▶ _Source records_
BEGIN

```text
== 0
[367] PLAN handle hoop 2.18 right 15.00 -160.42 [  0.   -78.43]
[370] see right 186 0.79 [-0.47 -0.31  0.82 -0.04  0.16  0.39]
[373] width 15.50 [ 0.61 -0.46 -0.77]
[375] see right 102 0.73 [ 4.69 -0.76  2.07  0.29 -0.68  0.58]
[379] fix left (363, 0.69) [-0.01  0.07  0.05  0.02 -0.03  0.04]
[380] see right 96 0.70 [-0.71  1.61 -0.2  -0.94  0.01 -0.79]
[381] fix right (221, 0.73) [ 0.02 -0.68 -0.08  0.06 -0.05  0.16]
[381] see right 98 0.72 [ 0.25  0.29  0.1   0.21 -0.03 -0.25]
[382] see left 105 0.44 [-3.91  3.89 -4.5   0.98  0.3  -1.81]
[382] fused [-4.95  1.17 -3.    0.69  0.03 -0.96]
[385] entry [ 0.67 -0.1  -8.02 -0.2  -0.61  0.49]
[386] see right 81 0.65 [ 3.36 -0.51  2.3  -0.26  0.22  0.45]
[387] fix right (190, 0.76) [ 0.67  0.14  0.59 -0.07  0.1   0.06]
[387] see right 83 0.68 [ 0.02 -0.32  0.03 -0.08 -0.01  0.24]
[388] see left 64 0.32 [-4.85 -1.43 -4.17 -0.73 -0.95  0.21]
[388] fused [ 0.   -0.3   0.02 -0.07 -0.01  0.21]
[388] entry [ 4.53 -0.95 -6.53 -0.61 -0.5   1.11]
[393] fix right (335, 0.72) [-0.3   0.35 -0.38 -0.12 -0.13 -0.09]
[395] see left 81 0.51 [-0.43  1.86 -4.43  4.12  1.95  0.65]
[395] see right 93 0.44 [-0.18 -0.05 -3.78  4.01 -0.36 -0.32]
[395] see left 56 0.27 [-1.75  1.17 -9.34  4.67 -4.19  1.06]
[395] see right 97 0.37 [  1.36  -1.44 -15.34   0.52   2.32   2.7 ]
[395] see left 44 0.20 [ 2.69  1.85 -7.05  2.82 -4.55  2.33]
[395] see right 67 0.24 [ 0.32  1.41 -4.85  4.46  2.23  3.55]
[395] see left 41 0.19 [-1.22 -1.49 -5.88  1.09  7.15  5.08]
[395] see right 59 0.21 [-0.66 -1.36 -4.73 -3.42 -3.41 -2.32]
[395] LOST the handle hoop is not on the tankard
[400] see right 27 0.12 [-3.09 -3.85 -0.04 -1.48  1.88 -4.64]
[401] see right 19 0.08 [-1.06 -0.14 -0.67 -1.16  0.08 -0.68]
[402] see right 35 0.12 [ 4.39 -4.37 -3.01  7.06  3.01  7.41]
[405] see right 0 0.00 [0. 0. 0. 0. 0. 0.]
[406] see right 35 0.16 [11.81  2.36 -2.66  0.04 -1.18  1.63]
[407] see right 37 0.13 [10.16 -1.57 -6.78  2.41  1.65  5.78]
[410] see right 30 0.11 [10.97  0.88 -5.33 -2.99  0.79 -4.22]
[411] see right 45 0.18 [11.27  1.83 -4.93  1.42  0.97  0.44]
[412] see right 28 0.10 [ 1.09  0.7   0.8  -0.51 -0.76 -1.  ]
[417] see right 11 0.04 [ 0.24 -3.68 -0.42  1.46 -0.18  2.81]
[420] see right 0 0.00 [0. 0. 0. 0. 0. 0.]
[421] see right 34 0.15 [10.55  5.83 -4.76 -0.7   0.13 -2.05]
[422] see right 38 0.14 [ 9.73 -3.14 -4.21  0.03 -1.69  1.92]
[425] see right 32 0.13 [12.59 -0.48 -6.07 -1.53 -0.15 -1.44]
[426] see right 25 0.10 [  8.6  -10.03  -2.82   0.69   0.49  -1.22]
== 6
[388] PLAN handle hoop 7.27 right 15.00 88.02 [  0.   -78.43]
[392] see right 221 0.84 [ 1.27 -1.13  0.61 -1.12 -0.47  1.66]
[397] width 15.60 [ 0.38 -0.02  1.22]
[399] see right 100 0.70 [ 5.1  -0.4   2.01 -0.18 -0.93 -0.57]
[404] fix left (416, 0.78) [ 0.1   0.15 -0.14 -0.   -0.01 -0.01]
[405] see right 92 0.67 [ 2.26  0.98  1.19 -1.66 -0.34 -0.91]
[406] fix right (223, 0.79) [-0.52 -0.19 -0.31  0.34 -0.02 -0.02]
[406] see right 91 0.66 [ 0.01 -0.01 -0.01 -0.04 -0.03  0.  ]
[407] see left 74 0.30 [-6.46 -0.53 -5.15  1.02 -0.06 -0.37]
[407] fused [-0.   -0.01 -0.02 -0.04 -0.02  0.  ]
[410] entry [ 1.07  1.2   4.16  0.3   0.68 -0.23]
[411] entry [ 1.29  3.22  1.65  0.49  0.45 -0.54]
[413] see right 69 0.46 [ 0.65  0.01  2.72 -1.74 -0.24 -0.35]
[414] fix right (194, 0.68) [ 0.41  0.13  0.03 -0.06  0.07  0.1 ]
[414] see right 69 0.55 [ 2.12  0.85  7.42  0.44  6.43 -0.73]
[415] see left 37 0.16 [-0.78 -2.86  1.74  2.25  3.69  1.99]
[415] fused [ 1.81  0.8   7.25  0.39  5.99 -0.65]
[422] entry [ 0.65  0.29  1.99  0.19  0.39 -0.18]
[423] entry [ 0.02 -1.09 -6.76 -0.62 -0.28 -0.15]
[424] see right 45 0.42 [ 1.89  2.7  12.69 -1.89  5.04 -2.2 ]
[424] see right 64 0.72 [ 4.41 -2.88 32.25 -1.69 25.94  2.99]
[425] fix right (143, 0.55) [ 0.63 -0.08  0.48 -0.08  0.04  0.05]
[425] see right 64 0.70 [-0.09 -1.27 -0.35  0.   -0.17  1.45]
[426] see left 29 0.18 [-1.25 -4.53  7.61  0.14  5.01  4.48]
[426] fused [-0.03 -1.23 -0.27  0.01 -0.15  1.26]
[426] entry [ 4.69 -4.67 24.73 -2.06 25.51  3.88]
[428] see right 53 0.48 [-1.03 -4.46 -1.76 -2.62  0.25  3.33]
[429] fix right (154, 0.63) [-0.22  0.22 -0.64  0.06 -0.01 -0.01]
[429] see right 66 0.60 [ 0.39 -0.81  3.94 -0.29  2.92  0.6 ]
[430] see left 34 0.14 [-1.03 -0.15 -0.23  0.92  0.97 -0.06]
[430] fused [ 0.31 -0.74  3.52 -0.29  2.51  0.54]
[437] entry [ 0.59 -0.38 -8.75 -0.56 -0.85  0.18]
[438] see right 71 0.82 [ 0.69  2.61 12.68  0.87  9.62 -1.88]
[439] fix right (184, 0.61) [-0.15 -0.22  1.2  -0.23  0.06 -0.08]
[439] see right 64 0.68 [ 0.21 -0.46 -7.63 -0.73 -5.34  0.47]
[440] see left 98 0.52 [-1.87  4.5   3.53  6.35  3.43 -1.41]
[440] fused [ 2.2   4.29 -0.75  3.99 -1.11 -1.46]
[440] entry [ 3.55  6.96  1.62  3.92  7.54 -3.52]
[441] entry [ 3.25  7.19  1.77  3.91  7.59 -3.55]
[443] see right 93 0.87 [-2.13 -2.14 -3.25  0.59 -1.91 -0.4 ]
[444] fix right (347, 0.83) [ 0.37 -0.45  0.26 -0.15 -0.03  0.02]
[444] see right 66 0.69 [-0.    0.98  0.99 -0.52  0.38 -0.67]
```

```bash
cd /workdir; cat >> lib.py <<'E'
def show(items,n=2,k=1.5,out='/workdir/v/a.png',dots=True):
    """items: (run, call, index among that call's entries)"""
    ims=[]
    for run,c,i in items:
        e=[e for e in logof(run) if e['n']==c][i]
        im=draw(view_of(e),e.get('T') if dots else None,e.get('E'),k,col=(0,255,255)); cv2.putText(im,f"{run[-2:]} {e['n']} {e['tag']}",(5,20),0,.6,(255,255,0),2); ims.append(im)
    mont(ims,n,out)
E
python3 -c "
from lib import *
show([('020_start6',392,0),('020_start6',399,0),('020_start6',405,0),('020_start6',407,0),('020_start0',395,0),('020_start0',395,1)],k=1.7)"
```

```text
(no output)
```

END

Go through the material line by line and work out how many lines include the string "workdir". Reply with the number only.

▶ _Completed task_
2